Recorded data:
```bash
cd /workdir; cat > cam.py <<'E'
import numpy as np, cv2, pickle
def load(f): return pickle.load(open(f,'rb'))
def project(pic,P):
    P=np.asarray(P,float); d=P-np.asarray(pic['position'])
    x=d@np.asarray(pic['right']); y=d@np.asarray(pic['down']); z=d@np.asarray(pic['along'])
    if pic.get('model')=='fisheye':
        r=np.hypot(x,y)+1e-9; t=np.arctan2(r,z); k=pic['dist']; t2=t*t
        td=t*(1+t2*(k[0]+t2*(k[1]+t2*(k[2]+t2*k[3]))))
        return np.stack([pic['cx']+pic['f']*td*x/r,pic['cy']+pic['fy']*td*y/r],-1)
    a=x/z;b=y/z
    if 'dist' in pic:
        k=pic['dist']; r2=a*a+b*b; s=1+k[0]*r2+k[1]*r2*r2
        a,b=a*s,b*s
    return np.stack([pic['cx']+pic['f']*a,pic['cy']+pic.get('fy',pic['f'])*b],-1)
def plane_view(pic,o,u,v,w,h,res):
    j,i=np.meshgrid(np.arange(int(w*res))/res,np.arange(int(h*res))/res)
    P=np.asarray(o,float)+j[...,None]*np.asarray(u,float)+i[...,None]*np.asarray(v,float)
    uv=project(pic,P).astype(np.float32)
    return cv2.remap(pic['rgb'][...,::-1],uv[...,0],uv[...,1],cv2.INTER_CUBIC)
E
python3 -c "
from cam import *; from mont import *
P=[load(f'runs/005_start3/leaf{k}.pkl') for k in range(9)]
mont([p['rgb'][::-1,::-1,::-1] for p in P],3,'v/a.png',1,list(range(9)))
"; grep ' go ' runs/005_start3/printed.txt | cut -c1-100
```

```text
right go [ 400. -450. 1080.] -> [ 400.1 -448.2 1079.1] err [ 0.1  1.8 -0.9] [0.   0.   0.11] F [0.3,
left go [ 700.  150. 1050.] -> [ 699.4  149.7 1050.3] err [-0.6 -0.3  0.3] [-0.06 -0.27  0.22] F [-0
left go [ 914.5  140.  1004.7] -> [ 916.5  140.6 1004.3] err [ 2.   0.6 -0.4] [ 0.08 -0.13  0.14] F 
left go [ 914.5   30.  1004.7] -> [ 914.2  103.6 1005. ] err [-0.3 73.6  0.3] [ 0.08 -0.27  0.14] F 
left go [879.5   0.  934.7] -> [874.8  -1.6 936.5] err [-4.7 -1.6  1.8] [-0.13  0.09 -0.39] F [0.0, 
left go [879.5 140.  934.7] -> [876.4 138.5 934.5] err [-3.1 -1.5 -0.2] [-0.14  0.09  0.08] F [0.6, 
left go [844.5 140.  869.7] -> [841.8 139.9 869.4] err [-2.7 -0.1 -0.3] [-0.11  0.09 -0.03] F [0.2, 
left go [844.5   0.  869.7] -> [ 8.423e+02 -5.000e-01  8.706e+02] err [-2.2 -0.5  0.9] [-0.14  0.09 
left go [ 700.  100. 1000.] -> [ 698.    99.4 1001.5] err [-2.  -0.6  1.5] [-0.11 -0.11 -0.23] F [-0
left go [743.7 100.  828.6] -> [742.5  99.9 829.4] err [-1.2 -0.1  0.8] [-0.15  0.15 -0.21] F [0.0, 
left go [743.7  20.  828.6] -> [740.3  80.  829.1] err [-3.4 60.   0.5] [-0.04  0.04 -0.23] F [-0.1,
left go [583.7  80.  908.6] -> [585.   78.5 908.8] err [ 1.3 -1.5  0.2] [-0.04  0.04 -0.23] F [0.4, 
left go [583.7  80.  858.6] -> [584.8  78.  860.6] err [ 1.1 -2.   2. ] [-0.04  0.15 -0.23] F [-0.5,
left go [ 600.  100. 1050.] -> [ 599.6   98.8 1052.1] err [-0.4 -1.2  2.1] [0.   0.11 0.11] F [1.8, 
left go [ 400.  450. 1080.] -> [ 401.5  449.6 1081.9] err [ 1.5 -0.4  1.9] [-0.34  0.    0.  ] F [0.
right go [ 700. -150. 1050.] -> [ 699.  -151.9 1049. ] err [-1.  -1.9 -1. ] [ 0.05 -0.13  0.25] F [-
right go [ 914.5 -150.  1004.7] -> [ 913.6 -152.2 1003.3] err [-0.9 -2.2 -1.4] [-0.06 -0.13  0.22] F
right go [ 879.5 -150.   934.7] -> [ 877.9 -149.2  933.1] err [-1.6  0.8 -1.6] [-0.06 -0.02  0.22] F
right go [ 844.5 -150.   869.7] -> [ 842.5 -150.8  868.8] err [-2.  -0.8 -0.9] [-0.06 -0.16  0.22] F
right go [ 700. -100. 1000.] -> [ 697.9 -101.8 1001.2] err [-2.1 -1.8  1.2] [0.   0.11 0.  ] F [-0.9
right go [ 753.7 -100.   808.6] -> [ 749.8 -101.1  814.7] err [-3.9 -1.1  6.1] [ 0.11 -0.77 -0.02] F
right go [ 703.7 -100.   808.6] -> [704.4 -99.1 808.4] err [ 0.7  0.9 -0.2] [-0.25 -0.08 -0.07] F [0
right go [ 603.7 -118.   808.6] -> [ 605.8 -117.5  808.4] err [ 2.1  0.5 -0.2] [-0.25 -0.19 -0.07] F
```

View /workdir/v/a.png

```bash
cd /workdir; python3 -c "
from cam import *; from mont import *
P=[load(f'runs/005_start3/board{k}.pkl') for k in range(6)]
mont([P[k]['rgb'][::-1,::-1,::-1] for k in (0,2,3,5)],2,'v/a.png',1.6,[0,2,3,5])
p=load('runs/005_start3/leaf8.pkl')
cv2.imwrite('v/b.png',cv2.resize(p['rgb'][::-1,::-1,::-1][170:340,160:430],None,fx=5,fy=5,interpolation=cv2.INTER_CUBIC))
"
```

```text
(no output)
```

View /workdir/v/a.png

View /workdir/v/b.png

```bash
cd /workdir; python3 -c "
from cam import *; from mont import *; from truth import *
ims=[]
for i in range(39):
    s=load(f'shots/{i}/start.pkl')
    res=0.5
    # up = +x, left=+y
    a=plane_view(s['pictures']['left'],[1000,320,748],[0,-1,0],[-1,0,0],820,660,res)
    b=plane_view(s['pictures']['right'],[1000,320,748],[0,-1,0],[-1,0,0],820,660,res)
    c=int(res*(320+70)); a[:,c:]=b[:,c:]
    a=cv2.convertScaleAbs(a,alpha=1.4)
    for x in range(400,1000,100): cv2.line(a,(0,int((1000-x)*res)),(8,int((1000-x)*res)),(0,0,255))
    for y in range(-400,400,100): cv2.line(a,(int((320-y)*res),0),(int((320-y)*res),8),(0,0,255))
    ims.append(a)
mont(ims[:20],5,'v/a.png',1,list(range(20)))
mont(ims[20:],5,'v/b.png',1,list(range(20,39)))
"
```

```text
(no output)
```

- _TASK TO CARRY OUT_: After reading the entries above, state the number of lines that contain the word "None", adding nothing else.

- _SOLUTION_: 2